Earlier this week I went along to the local Neighbourhood Watch Annual General Meeting. I’ve never been before. I don’t really know why I went this time, but there wasn’t much on telly, and I did. I live in a quiet village. One main road goes right through, end to end, with a few small cul-de-sacs leading from it. I live down one of the cul-de-sacs. The village has a pub, a post-office/corner shop, a village hall and a green.
I arrived at the meeting five minutes before it was due to start. I had no idea how many people go along to this kind of thing and was surprised to find about thirty people inside. A quick look around the village hall confirmed that I was the youngest person there. I’m forty-eight, and I can tell you – I didn’t need to ask anyone their age to work out that everyone else was older than I am.
They were a friendly bunch, full of nods, smiles, tea-stained teeth. The local chairman asked whether there were any new people – as well as me there was one woman – and gave us each a free gift, a personal alarm. Nice.

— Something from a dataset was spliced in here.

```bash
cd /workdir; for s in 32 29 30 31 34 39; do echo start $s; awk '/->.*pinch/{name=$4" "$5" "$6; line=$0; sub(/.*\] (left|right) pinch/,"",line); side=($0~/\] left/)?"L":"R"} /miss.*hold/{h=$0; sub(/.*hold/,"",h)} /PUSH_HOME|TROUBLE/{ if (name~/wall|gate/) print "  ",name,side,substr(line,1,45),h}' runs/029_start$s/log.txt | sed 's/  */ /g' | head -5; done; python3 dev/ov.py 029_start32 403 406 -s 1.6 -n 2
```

Then the chairman introduced the local community policeman. Apparently this was a bit of a first. We used to have one come along to the meetings, but this was the first time in about four years. He seemed like a nice enough bloke.
While the community policeman was waffling on, I couldn’t help noticing that he was wearing the same uniform we’re used to seeing policemen wear all the time these days, which included one of those jackets that protects him from knife attacks and that kind of thing. I looked around the hall at all the grey-heads, nodding and smiling and hanging on his every word, and looked again at that jacket. You couldn’t hope for a less threatening event than a meeting with these people, and here was, protected up to the eyeballs.
Tell me: What does that say about the society we live in today?
When I was a kid the police never needed to dress like that, and certainly not for a meeting with a bunch of grey-heads. What on earth did this copper think was going to happen?
Anyway, it turns out that the crime rate in our area has dropped considerably since this time last year, and it wasn’t particularly high then, so there wasn’t much in the way of crime to talk about. The chairman opened up the floor for questions, and the grey-heads sat up straight.
It turns out crime isn’t the real problem around here. The real problem is parking. And speeding. We don’t get any problems with that in my cul-de-sac, but for those living on the main drag, and quite a few of this lot do, parking and speeding are very important issues.
One old boy wanted the policeman to agree that it was okay for him to park on the grass verge because it’s safer then parking half-on, half-off the pavement, and was peeved when he didn’t get the nod. Another old boy spoke at length about speeding in his part of the village. The policeman rolled out statistics demonstrating that, when measured, the average speed through the village (in a 30mph limit) was found to be 33 miles per hour. The grey-heads began to get restless.
Someone else lived by a bend in the road. They’d petitioned the parish council for some time to put up a warning sign about the bend, to warn speeding drivers of the danger, before someone gets killed. Or worse. A sign had been erected, but it was obscured by a tree and another sign.
The chairman, in response to several points made, said that most of these issues were for the parish council to deal with, and not Neighbourhood Watch.
It was around this point that I began to understand why the community policeman was wearing the jacket. You could feel the tension in the air. I half-expected one of the grey-heads to lead a charge on the policeman at any moment, the rest following with their walking sticks, ready to batter him to a pulp.
And so it continued. Blow after blow – verbal of course – from the grey-heads, while I looked on. It wasn’t hard to identify the militant ones. And I had to remind myself, these were the children of the generation that gave Hitler a kicking. Or maybe some of these actually took part, I guess that’s possible.
Suddenly, the meeting was over. The grey-heads relaxed instantly. Back to their smiling, nodding selves. They clapped the chairman, and the policeman, and agreed to turn up again at next year’s AGM.
I might go along myself, too.
The next morning, driving to work, I heard something on the radio about an initiative to give every home in Britain internet access. Apparently, the idea isn’t universally popular. In particular, grey-heads aren’t interested in the internet. I thought this was a shame. If they had internet access, they might find something of interest to take their minds off the speeding and parking problems, something to take them away from their lounge windows.
Of course, there’s a flip-side. Imagine if they all had internet access. Instead of meeting up once a year for a meeting they could organise themselves online, then who knows what might happen. I don’t even want to think about it.
Last night, driving home from work, I couldn’t help noticing – in my rear view mirror – the grey hair over my ear. More now than last year. By next year there might not be much of the original colour left. And as I drove into the village, I swear the car coming towards me was speeding. In fact, I’m sure of it.